What can you say about Atlanta Hawk superstar forward Josh Smith? Since the Hawks drafted him 17th overall in the 2004 NBA Draft, he’s been one of the league’s most entertaining players—unless he’s blocking your shot. The 6’9”, 240-lb. beast makes it look easy.
In reality, nothing came easy for Smith. His childhood was tough. But thanks to the game of basketball, together with the motivating force of his family, Smith found the fire and passion he needed to succeed—and that he still displays whenever he steps on the court.
Growing up happened early at the Smith household in Georgia. While most kids his age were worrying about their next family vacation, Smith had more serious concerns. He says, “[We had] to always worry about the lights cutting out, little things that you shouldn’t have to worry about as a kid.” But instead of backing down and accepting his unfortunate circumstances, Smith fought back. “That helped me a whole lot to build that fire and the energy and the motivation that I needed in order to be able to push me through those moments where I wanted to stop and quit,” he says.

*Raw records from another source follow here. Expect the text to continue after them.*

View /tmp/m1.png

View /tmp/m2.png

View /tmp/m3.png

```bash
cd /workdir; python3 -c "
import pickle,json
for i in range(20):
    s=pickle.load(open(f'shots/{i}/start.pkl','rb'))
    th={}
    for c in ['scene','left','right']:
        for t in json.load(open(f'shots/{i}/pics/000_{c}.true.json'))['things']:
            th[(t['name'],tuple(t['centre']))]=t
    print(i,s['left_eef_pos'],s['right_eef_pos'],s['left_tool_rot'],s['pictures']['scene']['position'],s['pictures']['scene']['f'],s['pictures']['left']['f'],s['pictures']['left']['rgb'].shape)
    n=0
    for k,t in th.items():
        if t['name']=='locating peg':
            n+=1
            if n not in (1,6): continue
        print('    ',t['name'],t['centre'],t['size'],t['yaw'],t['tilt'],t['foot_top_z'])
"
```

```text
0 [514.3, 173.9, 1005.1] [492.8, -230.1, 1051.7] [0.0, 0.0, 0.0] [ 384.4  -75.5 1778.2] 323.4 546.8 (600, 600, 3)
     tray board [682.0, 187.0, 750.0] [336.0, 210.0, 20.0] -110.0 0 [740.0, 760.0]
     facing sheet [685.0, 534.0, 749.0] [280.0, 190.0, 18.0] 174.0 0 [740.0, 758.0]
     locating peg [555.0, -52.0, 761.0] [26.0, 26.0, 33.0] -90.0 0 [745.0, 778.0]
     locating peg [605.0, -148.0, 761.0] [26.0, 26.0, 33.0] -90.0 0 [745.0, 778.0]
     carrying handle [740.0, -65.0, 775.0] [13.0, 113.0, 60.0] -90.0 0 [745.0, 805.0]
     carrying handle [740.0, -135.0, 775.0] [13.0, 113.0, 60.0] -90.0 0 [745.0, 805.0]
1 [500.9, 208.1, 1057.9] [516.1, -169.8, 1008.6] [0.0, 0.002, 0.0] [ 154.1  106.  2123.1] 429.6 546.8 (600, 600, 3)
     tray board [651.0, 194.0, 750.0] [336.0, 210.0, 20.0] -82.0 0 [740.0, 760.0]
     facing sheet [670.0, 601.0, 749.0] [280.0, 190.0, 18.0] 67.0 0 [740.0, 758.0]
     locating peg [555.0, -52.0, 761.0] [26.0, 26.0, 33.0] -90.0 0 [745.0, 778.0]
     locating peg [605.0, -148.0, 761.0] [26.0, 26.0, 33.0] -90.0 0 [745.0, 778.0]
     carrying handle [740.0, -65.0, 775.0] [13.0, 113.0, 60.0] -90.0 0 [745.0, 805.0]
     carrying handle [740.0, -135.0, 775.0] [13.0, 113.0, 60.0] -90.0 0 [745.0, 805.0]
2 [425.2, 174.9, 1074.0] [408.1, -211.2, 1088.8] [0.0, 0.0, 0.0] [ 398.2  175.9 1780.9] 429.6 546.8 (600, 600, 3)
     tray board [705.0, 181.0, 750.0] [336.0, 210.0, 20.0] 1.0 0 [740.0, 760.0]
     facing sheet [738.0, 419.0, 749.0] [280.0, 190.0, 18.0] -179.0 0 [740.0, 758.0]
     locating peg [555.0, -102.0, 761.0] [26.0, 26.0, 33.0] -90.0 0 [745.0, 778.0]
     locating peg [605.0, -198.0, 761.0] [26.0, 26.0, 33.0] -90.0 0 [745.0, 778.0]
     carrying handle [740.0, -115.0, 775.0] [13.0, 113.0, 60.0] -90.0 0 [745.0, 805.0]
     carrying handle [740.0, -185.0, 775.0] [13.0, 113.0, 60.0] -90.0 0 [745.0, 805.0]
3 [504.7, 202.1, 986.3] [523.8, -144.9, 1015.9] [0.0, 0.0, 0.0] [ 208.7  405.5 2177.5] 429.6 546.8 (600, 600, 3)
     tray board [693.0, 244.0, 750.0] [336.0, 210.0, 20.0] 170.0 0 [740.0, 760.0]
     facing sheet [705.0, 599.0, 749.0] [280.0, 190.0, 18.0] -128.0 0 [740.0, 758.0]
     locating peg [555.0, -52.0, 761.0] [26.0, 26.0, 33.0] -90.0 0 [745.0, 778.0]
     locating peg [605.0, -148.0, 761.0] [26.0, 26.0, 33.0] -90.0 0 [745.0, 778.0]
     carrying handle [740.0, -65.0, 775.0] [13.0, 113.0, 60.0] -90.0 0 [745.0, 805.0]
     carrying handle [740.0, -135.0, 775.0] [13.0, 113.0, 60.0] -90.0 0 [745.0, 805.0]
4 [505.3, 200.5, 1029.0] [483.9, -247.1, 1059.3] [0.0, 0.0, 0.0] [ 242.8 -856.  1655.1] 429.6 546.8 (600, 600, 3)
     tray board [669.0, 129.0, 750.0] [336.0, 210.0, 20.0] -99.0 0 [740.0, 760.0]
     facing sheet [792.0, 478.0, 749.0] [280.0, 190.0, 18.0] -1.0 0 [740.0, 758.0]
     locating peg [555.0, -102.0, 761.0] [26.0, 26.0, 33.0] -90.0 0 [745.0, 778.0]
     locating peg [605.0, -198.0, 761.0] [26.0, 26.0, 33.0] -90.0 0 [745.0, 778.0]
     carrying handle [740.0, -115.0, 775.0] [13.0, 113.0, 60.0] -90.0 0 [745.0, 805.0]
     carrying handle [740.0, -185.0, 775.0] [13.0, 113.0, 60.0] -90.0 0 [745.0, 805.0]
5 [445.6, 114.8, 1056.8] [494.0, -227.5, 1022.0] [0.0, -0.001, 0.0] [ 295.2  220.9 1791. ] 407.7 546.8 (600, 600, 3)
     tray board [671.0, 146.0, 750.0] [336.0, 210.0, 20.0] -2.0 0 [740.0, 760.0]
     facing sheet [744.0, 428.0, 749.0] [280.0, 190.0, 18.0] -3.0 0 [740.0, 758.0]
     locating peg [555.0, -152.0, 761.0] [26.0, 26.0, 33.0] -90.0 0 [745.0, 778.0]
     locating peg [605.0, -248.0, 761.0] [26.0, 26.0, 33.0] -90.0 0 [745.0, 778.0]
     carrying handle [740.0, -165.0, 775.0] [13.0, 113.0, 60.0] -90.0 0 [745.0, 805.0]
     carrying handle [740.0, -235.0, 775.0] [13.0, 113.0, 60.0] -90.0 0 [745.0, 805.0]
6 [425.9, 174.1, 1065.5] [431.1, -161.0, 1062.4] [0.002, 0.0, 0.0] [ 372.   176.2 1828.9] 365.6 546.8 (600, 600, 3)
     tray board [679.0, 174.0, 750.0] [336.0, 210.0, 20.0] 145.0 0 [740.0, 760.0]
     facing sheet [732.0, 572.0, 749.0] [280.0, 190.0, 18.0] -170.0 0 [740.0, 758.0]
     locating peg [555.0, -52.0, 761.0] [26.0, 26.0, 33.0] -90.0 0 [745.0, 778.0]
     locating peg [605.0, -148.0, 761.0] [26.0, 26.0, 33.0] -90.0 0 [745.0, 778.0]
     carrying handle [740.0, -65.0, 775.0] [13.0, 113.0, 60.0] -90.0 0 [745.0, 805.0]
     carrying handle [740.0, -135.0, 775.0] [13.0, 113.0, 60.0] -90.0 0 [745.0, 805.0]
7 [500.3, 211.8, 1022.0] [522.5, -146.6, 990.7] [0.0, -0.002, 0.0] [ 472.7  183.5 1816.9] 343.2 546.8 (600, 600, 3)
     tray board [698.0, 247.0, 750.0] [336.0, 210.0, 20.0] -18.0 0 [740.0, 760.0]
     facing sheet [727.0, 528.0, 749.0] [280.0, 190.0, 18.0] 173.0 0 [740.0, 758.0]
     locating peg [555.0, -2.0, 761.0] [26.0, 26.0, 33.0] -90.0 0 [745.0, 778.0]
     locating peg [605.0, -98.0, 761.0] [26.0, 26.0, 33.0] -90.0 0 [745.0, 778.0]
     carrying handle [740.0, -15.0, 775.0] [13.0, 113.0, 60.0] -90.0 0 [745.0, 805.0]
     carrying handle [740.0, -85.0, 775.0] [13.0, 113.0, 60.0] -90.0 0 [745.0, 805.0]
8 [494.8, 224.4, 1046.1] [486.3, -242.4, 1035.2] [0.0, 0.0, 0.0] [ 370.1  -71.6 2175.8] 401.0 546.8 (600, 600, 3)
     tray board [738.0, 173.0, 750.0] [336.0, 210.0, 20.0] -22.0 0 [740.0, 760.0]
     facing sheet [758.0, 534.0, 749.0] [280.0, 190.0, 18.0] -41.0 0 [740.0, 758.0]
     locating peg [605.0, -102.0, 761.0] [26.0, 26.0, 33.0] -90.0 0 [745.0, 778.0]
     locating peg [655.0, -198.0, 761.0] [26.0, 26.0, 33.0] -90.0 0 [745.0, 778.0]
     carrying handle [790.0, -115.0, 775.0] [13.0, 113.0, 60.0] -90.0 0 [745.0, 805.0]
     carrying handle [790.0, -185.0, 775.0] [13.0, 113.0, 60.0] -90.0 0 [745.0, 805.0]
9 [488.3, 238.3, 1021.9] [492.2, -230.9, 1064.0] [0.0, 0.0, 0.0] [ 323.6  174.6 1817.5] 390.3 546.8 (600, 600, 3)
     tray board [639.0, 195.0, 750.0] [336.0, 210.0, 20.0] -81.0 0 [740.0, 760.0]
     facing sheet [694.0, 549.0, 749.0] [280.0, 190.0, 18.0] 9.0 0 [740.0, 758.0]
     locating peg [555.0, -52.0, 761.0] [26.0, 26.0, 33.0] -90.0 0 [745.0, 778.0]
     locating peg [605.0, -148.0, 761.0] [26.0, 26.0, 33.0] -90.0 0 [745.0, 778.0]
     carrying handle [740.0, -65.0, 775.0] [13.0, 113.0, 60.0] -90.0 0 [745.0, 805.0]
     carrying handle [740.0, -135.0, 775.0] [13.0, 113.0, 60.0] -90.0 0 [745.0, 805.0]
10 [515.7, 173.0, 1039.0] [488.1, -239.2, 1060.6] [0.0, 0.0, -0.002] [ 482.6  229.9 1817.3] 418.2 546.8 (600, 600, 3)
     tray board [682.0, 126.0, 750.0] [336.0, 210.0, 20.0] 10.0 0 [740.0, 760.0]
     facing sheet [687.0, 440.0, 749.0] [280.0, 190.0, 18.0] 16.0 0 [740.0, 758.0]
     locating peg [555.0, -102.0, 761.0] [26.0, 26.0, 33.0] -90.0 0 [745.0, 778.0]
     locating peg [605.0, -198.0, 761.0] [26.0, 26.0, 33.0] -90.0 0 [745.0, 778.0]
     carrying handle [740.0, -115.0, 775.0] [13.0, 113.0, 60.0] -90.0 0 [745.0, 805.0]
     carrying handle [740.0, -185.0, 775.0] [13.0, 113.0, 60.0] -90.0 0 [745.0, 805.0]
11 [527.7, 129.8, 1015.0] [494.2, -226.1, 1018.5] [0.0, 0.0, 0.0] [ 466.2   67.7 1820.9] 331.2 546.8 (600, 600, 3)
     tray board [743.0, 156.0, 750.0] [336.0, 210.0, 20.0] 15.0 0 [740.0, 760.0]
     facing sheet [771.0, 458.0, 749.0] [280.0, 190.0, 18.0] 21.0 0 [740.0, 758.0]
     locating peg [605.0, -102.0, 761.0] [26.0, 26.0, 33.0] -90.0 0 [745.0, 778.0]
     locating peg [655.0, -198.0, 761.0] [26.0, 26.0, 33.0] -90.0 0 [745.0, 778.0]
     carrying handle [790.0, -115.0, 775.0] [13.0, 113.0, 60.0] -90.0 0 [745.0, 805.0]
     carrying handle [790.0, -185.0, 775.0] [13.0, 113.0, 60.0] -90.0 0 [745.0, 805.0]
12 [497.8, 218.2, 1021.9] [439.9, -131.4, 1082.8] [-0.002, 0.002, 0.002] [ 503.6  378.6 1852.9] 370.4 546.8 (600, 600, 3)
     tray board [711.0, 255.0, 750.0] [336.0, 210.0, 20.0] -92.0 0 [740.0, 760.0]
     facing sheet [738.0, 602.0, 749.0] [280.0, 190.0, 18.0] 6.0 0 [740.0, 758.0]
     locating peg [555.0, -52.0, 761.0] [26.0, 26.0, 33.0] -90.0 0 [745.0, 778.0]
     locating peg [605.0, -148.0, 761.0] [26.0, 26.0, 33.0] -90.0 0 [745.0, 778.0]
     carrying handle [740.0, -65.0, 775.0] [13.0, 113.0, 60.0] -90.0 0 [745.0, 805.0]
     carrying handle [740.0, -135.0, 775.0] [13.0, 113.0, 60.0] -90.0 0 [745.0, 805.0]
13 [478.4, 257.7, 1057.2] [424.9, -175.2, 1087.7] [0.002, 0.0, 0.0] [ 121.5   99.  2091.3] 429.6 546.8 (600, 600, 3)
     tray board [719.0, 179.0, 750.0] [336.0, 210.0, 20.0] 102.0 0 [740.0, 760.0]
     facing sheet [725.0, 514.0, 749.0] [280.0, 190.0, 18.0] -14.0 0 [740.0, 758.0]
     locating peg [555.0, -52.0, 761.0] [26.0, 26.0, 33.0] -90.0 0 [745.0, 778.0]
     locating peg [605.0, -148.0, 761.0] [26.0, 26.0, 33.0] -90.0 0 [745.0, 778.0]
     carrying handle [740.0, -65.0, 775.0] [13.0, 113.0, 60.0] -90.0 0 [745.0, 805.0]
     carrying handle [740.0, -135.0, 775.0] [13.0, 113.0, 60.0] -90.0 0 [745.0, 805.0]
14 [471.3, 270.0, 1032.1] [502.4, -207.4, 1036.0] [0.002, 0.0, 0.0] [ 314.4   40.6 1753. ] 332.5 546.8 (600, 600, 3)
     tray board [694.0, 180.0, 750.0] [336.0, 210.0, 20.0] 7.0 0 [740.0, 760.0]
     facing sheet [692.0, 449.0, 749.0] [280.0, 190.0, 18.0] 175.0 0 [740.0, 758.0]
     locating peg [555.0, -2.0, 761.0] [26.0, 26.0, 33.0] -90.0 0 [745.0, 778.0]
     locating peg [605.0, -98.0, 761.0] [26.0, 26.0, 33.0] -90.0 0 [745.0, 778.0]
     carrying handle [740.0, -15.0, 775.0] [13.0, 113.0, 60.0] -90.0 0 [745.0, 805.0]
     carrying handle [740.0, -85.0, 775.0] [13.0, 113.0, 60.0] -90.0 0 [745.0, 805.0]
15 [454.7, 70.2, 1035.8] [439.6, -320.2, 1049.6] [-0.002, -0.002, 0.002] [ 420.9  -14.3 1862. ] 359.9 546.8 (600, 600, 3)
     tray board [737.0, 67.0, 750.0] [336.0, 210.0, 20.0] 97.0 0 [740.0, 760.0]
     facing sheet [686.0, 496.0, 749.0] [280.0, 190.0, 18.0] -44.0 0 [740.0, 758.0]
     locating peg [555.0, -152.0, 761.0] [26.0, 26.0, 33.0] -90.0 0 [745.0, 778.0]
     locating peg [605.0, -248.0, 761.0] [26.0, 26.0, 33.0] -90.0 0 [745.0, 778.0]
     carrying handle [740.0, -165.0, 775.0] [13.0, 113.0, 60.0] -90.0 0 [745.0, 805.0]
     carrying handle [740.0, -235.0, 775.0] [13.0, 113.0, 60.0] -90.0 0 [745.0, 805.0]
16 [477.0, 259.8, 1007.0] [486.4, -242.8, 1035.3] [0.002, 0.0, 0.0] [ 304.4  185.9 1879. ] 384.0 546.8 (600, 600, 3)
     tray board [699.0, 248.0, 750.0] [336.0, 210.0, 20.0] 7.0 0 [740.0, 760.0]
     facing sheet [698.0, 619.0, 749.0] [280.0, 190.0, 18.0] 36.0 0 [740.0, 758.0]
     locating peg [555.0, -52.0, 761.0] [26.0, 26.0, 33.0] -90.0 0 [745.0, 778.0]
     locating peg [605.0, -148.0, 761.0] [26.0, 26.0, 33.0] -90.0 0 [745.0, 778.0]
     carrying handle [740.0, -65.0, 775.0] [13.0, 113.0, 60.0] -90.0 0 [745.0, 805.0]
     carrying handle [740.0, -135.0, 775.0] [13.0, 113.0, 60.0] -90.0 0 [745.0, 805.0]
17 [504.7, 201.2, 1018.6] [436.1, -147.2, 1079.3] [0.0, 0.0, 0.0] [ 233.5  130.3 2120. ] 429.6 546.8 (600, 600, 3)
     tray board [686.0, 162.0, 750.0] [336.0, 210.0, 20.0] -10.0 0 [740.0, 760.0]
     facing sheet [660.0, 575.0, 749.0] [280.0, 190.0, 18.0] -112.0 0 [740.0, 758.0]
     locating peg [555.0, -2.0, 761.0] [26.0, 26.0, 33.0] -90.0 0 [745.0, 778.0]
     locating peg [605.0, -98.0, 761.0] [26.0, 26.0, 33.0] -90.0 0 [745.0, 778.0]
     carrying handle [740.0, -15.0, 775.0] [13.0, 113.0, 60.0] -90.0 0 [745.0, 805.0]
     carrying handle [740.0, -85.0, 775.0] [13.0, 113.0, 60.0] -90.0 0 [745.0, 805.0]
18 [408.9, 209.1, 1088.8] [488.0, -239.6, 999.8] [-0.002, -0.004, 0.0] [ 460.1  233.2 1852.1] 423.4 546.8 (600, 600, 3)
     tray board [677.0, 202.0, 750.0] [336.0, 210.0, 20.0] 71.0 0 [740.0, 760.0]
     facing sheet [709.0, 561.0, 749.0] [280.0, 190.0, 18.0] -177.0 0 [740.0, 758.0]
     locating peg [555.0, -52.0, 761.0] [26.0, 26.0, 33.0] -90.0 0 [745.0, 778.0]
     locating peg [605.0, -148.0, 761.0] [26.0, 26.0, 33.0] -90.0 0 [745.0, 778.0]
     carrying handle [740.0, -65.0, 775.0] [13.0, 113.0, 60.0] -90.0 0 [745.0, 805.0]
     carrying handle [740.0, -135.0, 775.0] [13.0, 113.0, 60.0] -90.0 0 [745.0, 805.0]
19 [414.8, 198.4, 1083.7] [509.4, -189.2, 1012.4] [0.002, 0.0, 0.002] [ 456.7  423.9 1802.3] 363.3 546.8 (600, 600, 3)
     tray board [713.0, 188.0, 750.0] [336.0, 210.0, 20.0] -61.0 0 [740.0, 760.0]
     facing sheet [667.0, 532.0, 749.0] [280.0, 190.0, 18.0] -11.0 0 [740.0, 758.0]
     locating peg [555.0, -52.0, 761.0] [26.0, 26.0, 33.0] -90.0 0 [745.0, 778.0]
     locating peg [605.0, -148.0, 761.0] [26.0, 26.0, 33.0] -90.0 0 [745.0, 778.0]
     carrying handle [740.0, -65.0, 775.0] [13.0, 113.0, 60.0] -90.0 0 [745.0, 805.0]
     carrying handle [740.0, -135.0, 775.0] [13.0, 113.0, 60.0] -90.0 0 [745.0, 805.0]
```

Smith never did quit. The fire inside kept burning as he fought to make it to the next level, putting in years of hard work on the court and playing against the best young basketball players in the country. For his senior year of high school, Smith transferred to basketball powerhouse Oak Hill Academy, where he first earned his shot-blocking credentials. In the summer of 2003, he played alongside the formidable Dwight Howard on the highly-coveted Atlanta Celtics AAU team.
Smith now finds himself the focal point of a team that has made the NBA playoffs the last four years but that, despite his best efforts, has been unable to advance, losing to Cleveland, Orlando and Chicago in the Conference Semifinals the past three seasons. Those disappointments are what sent Smith back onto the court during this off-season. He continues to improve his game, the goal of a NBA championship foremost in his mind.
“My goals for this off-season [are] obviously to improve from what I did last year,” says Smith. Going into each off-season, Smith analyzes what he did the previous season, finds his weak points and improves on them through “hard work and dedication.” He then polishes skills he’s already mastered.
Smith admits that on some days he doesn’t want to get out of bed. But his family continues to motivate him to stay mentally strong and continue to work. “My motivation is my family,” he says. “You know how people are with their family—they love the mess out of them.” Thus, Smith sees anything less than 100 percent effort as failing his family. “I look at it as though I don’t want to let them down. My mindset is that I don’t want to fail my family, so I think that helps me out.”
Thanks to his exemplary work ethic, Smith is still a force in the NBA. On Feb. 2, 2010, he became the youngest player [at age 24] to reach 1,000 blocked shots. As he continues to work this off-season, there’s no question that the fire that ignited within him as a young kid will continue to burn, fueling improvements in his game.